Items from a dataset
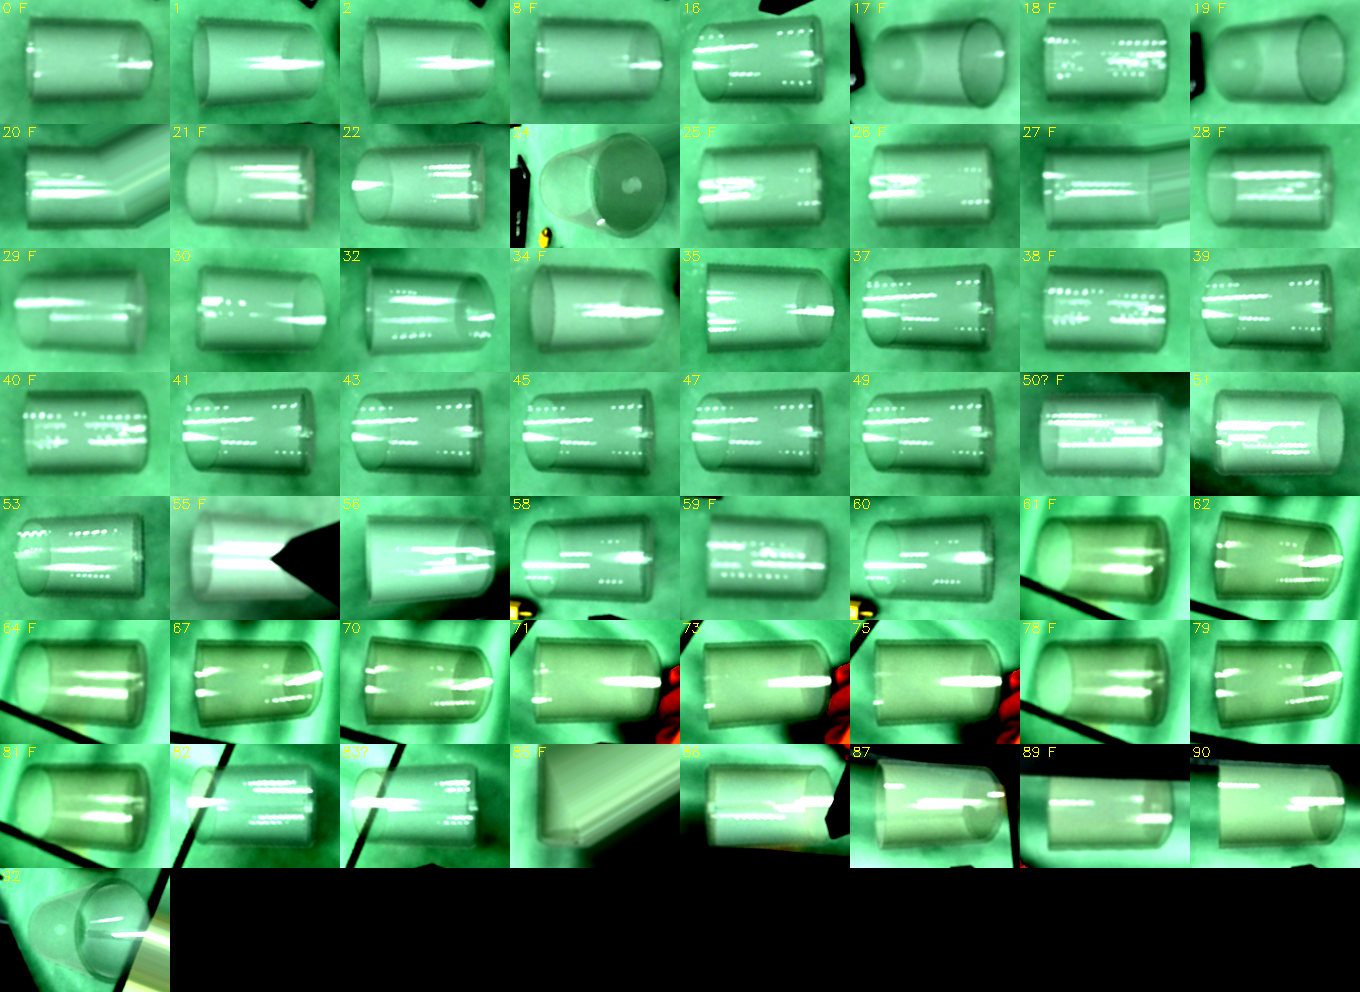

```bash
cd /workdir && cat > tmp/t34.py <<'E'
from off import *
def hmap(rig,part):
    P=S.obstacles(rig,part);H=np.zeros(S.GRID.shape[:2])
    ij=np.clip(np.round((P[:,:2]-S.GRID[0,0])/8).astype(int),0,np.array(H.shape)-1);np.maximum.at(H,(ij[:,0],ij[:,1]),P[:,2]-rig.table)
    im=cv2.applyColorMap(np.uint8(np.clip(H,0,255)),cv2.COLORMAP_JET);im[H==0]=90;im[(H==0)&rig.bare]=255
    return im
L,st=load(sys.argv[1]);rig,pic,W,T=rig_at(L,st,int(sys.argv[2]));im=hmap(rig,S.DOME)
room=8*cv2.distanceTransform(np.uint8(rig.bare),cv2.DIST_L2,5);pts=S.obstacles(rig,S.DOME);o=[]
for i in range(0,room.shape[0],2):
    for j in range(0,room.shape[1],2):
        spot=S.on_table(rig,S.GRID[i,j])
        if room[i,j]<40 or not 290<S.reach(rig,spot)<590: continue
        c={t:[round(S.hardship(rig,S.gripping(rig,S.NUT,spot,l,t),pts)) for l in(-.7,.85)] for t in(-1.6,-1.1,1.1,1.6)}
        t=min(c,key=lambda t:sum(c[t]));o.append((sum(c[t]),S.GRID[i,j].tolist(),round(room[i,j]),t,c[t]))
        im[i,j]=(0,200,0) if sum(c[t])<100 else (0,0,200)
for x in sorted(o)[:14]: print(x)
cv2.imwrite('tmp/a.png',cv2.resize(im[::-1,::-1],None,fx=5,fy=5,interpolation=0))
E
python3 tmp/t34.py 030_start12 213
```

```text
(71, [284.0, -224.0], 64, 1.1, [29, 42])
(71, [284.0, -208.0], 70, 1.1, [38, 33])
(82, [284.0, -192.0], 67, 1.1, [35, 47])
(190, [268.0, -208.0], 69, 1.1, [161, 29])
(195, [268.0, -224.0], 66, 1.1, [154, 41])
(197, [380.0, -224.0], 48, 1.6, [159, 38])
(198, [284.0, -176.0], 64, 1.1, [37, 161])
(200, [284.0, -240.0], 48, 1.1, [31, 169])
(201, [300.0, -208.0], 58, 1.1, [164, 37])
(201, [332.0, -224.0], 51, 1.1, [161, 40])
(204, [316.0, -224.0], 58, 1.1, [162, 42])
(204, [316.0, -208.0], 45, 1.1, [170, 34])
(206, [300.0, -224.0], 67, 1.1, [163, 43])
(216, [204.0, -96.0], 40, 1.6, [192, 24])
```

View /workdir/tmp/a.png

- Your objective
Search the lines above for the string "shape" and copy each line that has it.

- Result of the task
    P=S.obstacles(rig,part);H=np.zeros(S.GRID.shape[:2])
    ij=np.clip(np.round((P[:,:2]-S.GRID[0,0])/8).astype(int),0,np.array(H.shape)-1);np.maximum.at(H,(ij[:,0],ij[:,1]),P[:,2]-rig.table)
for i in range(0,room.shape[0],2):
    for j in range(0,room.shape[1],2):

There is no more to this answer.